When he wanted to return to NZ, they let him do the same job from Wellington.

In 2008, he’d been at Bloomberg for about 11 years, and the attraction of incessantly feeding a global business news service was palling.

He joined me in a shabby office in the Harbour City Centre, on Brandon St in Wellington, where we made a brief and abortive attempt to start our own ill-defined consultancy.

I would leverage my corporate comms skills, having just left a brand and comms role at Contact Energy, and he would offer financial analysis using the sophisticated tools of “the Bloomberg”, which he rather missed and wanted to have an excuse to afford.

No one was interested.

Our partners were unimpressed.

Then Jonathan came across a small NZ finance news publisher that had recently parted ways with the NZ Press Association and needed a business news service.

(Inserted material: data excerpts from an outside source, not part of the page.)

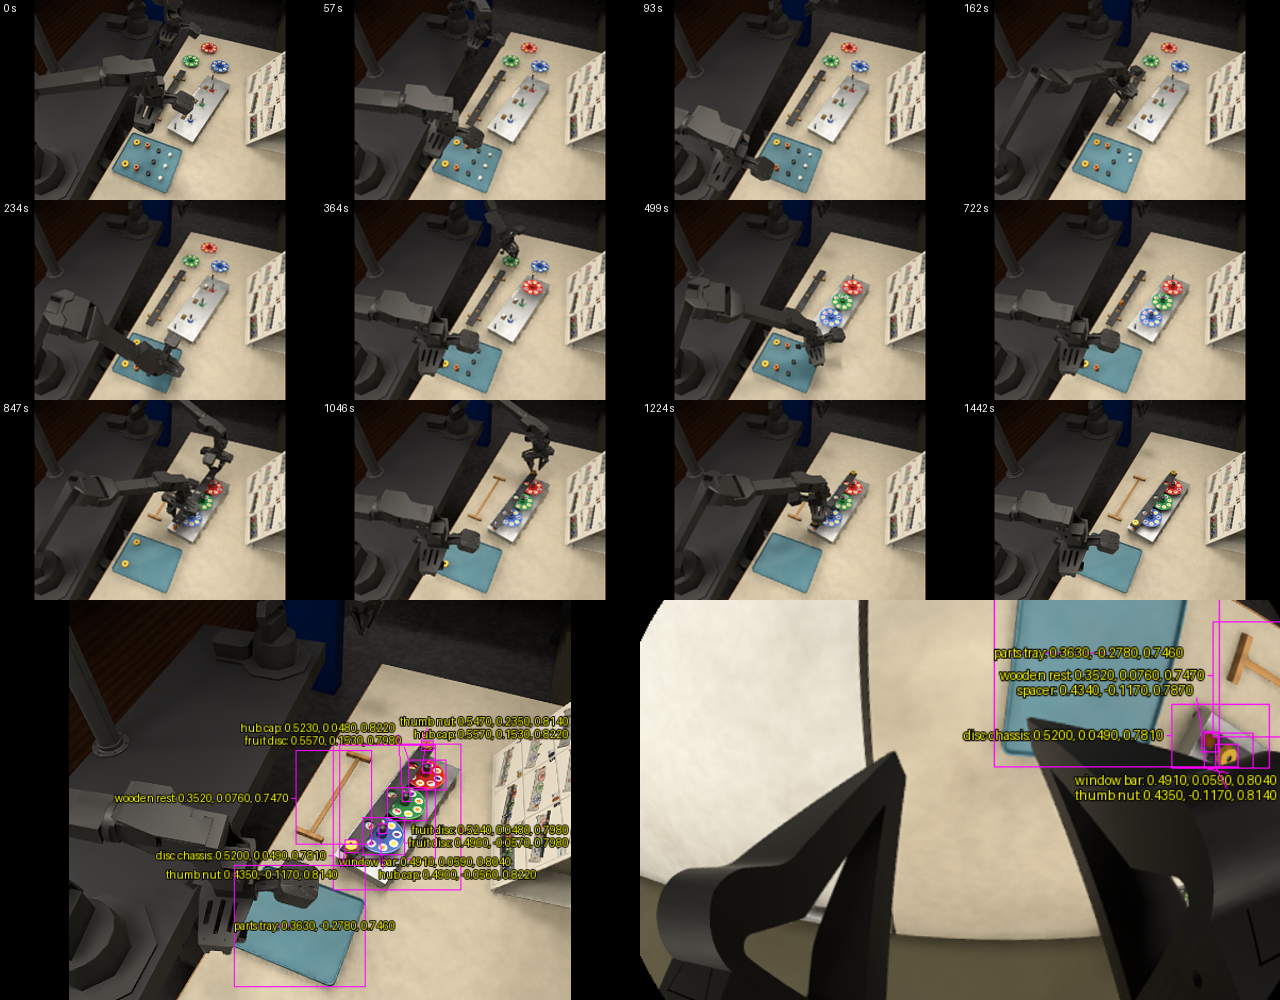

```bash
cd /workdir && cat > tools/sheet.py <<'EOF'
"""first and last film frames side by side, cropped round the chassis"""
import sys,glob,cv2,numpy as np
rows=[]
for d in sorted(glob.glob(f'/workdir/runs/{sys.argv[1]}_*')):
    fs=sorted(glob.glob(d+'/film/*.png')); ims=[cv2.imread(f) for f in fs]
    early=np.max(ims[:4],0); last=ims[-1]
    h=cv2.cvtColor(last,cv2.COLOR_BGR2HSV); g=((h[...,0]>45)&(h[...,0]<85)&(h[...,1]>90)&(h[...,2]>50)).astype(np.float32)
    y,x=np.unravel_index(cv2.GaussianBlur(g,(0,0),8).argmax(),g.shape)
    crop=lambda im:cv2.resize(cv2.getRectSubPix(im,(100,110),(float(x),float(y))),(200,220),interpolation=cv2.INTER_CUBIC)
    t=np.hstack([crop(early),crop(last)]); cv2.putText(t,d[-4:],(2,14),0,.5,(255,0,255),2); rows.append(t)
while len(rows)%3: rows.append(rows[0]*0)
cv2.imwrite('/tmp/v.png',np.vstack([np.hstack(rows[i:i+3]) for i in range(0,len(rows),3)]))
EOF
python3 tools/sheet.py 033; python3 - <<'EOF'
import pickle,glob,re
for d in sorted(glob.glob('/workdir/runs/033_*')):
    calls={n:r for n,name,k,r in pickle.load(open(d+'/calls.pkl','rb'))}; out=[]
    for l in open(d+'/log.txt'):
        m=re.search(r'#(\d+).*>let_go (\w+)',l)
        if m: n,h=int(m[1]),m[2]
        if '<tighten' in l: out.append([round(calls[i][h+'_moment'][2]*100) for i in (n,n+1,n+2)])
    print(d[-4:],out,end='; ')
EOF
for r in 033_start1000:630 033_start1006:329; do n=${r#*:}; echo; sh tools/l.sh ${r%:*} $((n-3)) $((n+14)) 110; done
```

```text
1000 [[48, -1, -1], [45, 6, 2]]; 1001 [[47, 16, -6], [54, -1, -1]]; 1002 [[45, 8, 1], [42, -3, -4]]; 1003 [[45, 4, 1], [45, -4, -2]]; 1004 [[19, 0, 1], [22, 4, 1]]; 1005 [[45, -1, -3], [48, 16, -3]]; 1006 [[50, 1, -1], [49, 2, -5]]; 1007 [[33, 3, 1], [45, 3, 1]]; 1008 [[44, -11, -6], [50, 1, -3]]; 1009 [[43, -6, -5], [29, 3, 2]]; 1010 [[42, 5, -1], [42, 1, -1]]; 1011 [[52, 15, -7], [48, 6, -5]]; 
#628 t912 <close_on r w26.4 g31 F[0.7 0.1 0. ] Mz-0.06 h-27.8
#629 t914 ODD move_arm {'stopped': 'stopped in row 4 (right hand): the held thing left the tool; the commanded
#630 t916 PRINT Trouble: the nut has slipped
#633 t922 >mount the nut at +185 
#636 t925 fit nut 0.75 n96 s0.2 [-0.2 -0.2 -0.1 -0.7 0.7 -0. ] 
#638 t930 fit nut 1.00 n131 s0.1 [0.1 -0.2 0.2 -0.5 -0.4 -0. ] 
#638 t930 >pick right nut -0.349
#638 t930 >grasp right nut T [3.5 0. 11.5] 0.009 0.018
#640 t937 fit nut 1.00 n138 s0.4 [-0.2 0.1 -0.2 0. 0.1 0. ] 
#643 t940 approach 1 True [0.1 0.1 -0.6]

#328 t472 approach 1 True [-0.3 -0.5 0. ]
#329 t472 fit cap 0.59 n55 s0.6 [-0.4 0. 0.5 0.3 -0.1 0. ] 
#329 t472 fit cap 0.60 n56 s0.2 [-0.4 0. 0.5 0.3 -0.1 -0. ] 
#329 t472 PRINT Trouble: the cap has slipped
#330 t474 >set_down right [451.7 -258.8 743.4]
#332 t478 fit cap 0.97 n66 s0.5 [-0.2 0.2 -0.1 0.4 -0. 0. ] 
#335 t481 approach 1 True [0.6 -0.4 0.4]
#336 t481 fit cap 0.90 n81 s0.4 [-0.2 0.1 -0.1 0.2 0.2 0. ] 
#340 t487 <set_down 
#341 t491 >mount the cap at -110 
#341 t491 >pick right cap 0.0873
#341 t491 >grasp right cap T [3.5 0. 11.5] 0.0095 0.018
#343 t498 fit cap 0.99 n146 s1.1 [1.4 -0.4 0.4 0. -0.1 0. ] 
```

We decided to try that, picked up some other small-beer customers, took a contract to caption picture stories beaming into airport lounges in NZ and Australia for serial entrepreneurs Leon and Stephen Grice, and BusinessDesk was born.

BusinessDesk's first office on moving day, September 2012. Jonathan Underhill at left, Hannah Lynch (now head of comms at Synlait, centre), and a youthful Paul McBeth on the right. (Image: BusinessDesk)

The first few years were wild and not very pecuniary, but we survived. The global financial crisis taught us, and covid-19 would re-teach us, that demand for reliable business and economic news rises during bad times.

Our office cleaning workforce consisted of our children. I believe all six of them cleaned the office or did other work for BusinessDesk at one stage or another.

By the mid-2010s, BusinessDesk started making some money. At least two dividends were declared around the middle of the decade, but it was hard work. The loss of a string of customers in 2017 and 2018 presented the most serious of the periodic existential crises the business had faced.

Through all of this, Jonathan worked like a Trojan to keep the wire lively, the news-editing process reliable and legally safe, and to write accurate, timely business news in a no-nonsense, consistent style that bore a remarkable resemblance to Bloomberg’s.

We spent long hours relentlessly delivering “proof of life” for a product that was both a commodity and a bespoke item every time we wrote a new story.

By 2018, Jonathan had had enough, and fair enough.

Pipedreams

I returned from a family holiday in Peru to discover that when he’d emailed to say he was leaving and would like some time off before starting other work, it turned out he meant he was leaving that day.

Our friendship, by then, was under terrific strain. A failing small business started by accident by two friends had long since stopped being fun.

As a result, Jonathan just missed the defining event that took BusinessDesk from the cottage industry to the premium subscription service it is today – the arrival of Brian Gaynor, who also sadly departed too soon as an investor.

If there had been no Jonathan, there would have been no Brian and no business.

One of Jonathan’s great pipedreams was that he would, fairly shortly, move to the country and start a pig farm. Between bouts of dieting and frenetic exercise regimes, he would constantly be eyeing up rural real estate. Pōrangahau seemed to come up a lot.

He craved at some level a simpler, more earthy life. He was proud of his Raukawa whakapapa and began to embrace it publicly, and he loved his kids.

It’s a shame that he never did buy that plot of land.

● Jonathan Underhill died this week after a short battle with cancer.